Borisov was born in the village of Gluboky Ruchey in the north of Russia, now located in the Krasnoborsky District of the Arkhangelsk Oblast. He was one of four children in the peasant family of Aleksey Yegorovich Borisov and Matryona Nazarovna Borisova. He spent his adolescence in the Solovetsky Monastery in the White Sea where he studied icon painting. In 1886, he obtained a fellowship to continue his studies at the art school in Saint Petersburg. In 1888 he enrolled as a student into the Imperial Academy of Arts. Borisov studied there under landscape painters Ivan Shishkin and Arkhip Kuindzhi and graduated in 1892. In the academy, he decided to devote his career to painting Arctic landscapes. For the Russian Arctic, Borisov was the pioneer of the genre.

In 1894, he accompanied the finance minister, Sergei Witte, to the Kola Peninsula. In 1896, Borisov travelled to the coasts of the White Sea and the Barents Sea, and then joined a scientific expedition to visit Novaya Zemlya. It was during this expedition that he became familiar with the local Nenets people, who taught him survival skills and using Nenets Herding Laika as sled dogs. In 1887, he held an exhibition of his works painted during these travels. The exhibition was acclaimed by the art critics and fellow artists, including Ilya Repin, and several works of Borisov were bought by Sergei Tretyakov for his art collection which later became the Tretyakov Gallery.

In 1900, Borisov organized his third and last Arctic expedition, during which he spent a winter in Novaya Zemlya and investigated the eastern coast of the islands. In particular, he made a topographic map of Novaya Zemlya, performed meteorogical observation, and collected samples of minerals, plants and animals. In 1901 he returned to mainland Russia. The paintings by Borisov created during the expedition have been exhibited in Saint-Petersburg between 1900 and 1905. The artist also travelled to Europe (Austria, Germany, France, and Great Britain) with his exhibitions, and in 1908 he travelled to the US.

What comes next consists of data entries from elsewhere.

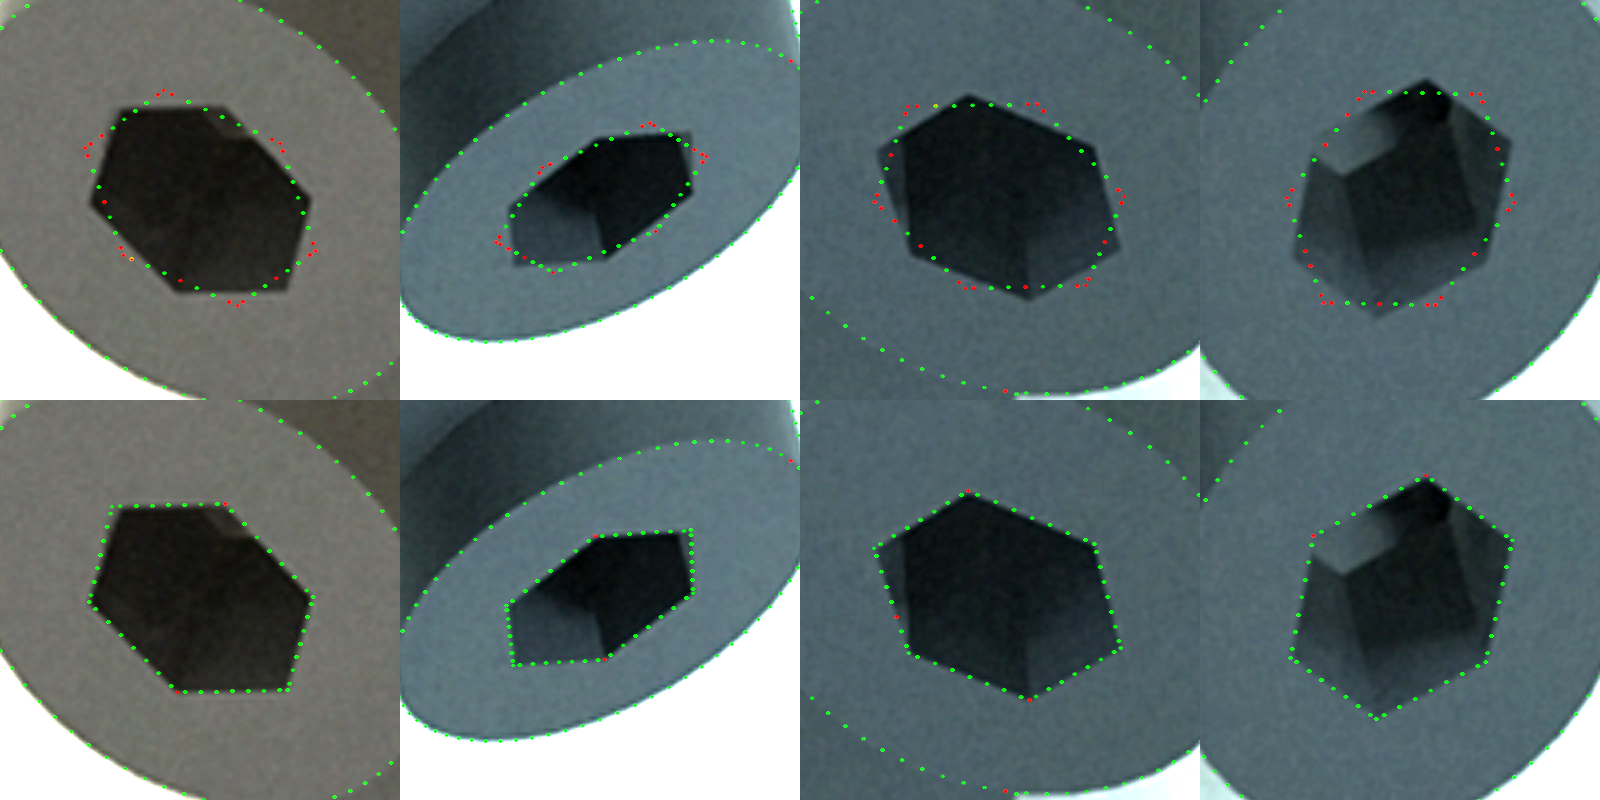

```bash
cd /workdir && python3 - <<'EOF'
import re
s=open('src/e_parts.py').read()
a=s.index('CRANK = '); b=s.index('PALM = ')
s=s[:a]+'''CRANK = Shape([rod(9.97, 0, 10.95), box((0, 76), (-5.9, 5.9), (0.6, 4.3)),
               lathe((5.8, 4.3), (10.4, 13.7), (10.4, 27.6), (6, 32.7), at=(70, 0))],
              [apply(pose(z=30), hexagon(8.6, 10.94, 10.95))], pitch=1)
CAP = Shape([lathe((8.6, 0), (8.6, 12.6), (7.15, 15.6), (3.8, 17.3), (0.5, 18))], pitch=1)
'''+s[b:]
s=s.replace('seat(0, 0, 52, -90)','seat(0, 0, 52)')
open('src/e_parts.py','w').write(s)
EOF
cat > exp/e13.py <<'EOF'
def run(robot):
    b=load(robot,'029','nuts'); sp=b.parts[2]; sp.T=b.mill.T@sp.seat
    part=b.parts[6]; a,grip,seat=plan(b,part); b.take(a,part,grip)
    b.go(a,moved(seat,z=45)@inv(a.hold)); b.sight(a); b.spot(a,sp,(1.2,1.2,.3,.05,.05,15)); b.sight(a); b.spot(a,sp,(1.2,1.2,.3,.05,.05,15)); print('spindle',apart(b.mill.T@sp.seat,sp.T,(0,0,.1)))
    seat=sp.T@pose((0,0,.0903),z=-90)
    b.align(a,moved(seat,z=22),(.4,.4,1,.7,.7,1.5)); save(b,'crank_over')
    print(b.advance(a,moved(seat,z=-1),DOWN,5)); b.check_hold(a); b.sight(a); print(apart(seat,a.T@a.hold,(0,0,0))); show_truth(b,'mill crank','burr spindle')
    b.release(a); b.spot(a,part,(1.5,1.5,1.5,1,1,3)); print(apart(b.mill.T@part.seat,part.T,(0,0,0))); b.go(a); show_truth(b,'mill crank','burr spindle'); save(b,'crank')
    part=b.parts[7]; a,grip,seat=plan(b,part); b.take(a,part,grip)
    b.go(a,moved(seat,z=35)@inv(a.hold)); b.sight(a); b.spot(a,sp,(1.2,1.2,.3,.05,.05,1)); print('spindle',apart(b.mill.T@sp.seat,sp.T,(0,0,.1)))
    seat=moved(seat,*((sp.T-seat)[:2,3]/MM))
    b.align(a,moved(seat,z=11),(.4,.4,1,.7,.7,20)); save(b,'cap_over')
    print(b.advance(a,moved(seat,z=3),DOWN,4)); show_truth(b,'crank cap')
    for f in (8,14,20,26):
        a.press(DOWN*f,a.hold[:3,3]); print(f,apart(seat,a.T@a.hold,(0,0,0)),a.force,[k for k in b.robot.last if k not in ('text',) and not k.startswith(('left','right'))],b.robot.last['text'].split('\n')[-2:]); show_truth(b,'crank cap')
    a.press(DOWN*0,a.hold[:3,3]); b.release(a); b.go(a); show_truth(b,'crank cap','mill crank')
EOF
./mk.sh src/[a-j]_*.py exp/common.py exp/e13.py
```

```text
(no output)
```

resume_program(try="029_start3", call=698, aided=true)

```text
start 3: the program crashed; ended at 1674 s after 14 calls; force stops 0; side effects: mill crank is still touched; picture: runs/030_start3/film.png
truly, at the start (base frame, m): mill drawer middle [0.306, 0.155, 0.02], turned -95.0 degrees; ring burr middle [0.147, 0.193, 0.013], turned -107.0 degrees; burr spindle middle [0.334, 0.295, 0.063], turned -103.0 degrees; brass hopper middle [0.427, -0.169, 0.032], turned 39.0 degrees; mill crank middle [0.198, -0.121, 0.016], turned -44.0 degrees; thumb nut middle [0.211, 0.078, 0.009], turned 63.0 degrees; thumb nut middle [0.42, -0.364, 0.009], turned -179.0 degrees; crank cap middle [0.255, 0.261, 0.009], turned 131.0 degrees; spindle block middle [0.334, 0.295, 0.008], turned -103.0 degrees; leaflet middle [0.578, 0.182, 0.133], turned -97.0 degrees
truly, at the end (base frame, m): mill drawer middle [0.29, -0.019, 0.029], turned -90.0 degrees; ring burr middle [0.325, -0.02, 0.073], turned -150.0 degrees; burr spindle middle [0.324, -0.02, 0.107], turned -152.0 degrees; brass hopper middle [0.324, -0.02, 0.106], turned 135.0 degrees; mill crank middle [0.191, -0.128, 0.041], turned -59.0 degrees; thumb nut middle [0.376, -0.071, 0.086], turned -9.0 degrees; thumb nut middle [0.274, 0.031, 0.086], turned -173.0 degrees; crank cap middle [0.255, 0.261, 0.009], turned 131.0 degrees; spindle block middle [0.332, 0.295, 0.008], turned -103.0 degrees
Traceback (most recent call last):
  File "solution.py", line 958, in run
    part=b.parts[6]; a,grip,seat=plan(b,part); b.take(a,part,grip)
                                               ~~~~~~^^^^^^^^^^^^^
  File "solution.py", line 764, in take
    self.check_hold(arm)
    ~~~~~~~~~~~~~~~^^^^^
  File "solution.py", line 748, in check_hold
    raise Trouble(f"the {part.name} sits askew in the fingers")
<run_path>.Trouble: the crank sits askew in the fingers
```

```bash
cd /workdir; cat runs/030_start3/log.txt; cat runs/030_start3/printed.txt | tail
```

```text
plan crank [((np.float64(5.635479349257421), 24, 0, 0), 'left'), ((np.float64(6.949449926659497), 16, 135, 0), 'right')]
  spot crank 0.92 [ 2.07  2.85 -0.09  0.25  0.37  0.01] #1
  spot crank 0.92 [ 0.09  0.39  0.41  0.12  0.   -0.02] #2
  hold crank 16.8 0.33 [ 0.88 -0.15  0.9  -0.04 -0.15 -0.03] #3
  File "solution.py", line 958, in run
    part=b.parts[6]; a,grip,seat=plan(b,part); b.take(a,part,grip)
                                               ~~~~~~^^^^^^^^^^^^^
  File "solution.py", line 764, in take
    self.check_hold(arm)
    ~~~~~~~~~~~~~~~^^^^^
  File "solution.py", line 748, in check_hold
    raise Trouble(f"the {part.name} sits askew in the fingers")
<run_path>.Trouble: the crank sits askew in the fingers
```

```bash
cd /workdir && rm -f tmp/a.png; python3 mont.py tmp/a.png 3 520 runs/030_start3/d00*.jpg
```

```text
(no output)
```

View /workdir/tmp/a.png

In 1909, Borisov bought a house in the village of Gorodishchenskaya, close to Krasnoborsk. He spent most of his time in the house until his death in 1934. In 1910s, Borisov produced a series of landscapes of areas close to the Northern Dvina. These paintings were shown at his personal exhibition in Saint-Petersburg in 1914 and were generally praised by the art critics. In 1900s and 1910s he published several books which included his accounts on the Arctic travels and his ideas on building the economy of the Russian North, including “At the Samoyed. From Pineda to the Kara Sea.” Borisov was a proponent of the construction of a railway which would link all-year harbors of the Kola Peninsula with the banks of Ob River, and he self-funded a research expedition which took place in 1915 and 1916. (The railroad was built much later and was not based on Borisov's expedition results).

Borisov died in 1934 in his house in Gorodishchenskaya.

A peninsula in the east coast of the Severny Island of Novaya Zemlya is called Borisov Peninsula. Streets in Arkhangelsk, Veliky Ustyug, and Krasnoborsk, and the Arctic Museum in Arkhangelsk have been named after him.